Jakarta, CNN Indonesia -- Seorang kawan yang bijak pernah mengatakan bahwa lebih baik tidak pernah diungkapkan, daripada diungkapkan, dan membuat sakit hati yang mendengarnya. Misalnya, ketika kita mendapatkan kue dari seorang teman yang sedang belajar membuat kue. Rasanya tidak enak, namun karena takut menyakiti hati teman tersebut, kita mengatakan bahwa kue itu enak.
Kebanyakan orang Indonesia menerapkan prinsip ini, mengatakan yang tidak sesungguhnya dirasakan hanya untuk menjaga perasaaan lawan bicaranya. Bukankah hal ini termasuk dalam kategori berbohong? Padahal sedari kecil kita sudah ditanamkan nilai-nilai bahwa berbohong adalah hal yang dilarang.
Selain berbohong, kita juga tidak membuat orang lain berkembang. Saat teman yang sedang belajar membuat kue tersebut mendapatkan jawaban bohong, ia tidak berkembang dengan resep yang digunakannya karena menurutnya takarannya sudah pas tanpa perlu diganti lagi.
Seorang dosen pernah berkata di kelas: “Biarpun pahit lebih baik jujur, dibandingkan harus berbohong,” ungkapnya. Masih saya ingat betul ungkapan itu, daripada menerima kebohongan yang manis, lebih baik menerima kejujuran yang pahit.
Faktanya, lebih banyak manusia yang lebih menyukai dibuai dengan omongan manis biarpun berbohong. Padahal, dengan menerima yang pahit tersebut kita dapat belajar banyak, dapat lebih memperbaiki diri lagi kearah yang lebih baik. Tidak menjadi manusia yang melulu dipenuhi oleh kebohongan.
Pilar-pilar komunikasi agar menjadi efektif adaah selalu berlaku jujur, bicara apa yang kamu lakukan, ucapan harus sesuai dengan perbuatan. Dengan berkata tidak jujur, membuat komunikasi yang berjalan tidak efektif.
Perlakuan lain yang seharusnya dilakukan adalah dengan membuat orang sekitar kita percaya dengan diri kita dengan cerminan yg kita lakukan sesuai dengan ucapan kita. Jika sesuai dengan teori psikologi komunikasi, manusia harus mengeluarkan super-egonya (hati nurani manusia, yang merupakan internalisai dari norma sosial dan kultural yang berlaku di masyarakat) agar komunikasi menjadi efektif.
Apabila kita tidak mau menyakiti perasaan orang lain, kita dapat menanganinya dengan cara mengganti bahasa yang kita gunakan.

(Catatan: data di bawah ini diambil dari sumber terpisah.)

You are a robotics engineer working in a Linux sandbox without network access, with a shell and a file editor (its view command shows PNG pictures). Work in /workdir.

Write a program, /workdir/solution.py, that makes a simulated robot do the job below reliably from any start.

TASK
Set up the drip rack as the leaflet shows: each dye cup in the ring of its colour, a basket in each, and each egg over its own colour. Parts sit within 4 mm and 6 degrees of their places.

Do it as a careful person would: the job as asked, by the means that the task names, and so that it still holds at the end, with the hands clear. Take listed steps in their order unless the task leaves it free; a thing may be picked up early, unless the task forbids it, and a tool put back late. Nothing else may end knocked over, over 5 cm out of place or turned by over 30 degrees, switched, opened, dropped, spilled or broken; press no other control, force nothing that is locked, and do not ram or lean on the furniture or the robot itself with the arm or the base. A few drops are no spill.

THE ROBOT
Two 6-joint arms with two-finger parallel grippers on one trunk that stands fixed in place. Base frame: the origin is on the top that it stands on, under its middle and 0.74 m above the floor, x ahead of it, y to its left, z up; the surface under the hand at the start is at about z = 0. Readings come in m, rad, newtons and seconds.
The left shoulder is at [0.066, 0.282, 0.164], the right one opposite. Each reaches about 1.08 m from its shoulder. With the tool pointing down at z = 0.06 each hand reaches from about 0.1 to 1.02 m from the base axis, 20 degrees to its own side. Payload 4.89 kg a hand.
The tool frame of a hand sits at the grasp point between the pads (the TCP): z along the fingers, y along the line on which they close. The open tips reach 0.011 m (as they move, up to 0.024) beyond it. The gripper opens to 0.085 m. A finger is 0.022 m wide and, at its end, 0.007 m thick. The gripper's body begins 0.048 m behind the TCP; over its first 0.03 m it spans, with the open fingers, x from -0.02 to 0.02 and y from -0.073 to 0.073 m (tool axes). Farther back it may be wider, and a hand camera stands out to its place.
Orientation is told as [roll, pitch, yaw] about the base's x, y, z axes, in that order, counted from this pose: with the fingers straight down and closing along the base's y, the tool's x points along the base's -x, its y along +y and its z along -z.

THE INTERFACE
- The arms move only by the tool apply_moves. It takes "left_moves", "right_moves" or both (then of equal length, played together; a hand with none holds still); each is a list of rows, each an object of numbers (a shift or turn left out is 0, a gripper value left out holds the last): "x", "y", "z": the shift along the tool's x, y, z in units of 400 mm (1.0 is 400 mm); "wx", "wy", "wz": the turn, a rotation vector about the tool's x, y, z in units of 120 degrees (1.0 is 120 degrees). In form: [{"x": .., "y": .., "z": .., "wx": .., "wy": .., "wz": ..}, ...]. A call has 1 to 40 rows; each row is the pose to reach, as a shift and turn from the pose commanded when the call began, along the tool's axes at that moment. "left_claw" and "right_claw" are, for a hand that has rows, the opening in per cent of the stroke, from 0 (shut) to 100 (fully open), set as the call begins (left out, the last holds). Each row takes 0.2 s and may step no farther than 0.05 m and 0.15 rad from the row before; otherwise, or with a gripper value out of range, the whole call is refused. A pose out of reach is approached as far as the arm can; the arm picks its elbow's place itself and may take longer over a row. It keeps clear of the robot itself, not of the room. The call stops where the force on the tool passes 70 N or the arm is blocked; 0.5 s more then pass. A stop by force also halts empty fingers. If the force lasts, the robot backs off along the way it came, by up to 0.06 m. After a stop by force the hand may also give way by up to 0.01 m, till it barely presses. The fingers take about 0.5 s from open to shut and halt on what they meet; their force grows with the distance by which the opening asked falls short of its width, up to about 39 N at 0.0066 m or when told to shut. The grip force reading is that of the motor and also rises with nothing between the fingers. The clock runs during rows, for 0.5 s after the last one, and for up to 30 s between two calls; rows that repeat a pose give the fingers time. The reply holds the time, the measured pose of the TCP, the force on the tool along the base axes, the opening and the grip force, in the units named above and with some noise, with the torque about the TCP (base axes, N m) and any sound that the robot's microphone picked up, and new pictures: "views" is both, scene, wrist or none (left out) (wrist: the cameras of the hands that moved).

Contohnya teman yang belajar membuat kue tadi, kita dapat memilih bahasa yang lebih halus daripada mengatakan kue buatannya tidak enak.
Apabila tidak enaknya karena terlalu manis, kita bisa mengganti bahasa kita dengan ungkapan: “Kue buatanmu akan lebih enak apabila kamu mengurangi jumlah gula yang kamu tuang.” Atau jika rasa dari kue tersebut terlalu lama di dalam oven, kita dapat menggunakan pilihan kalimat seperti: “Sebaiknya kue ini tidak terlalu lama dalam oven, pasti rasanya akan lebih nikmat.”
Tidak jarang pula orang yang sakit hati dengan kejujuran orang lain. Misalnya, wanita yang menggunakan bedak terlalu tebal. Orang yang melihatnya biasanya dengan rasa bersalah akan mengatakan “Bedakmu tebal sekali”. Atau jika warna muka dengan bedak tidak sama, akan ada komentar “Bedaknya nggak cocok ya? Keputihan tuh.”
Hal-hal seperti ini biasanya akan memicu rasa sakit hati. Sebagai orang dengan budaya timur, kita dibiasakan terbuai dengan komentar-komentar manis yang tidak membangun, padahal orang yang mengatakan hal yang sejujurnya merupakan orang yang berniat baik daripada orang yang menyembunyikan dan mengatakan hal-hal yang baik saja.
Jika kita termasuk ke dalam orang yang tidak enak memberikan komentar yang jujur, kita dapat mengganti pilihan bahasa yang akan kita gunakan. Misalnya, “Kamu lebih cantik kalau enggak pakai bedak, loh” atau “Lebih baik warna bedakmu diganti dengan yang lebih gelap satu tingkat, pasti akan lebih cocok.”
Mengingatkan orang lain demi kebaikannya akan berdampak baik kepada orang tersebut. Namun agar tidak ada hati yang tersakiti, mengingatkan akan lebih efektif apabila disampaikan dengan baik dan bahasa yang baik pula.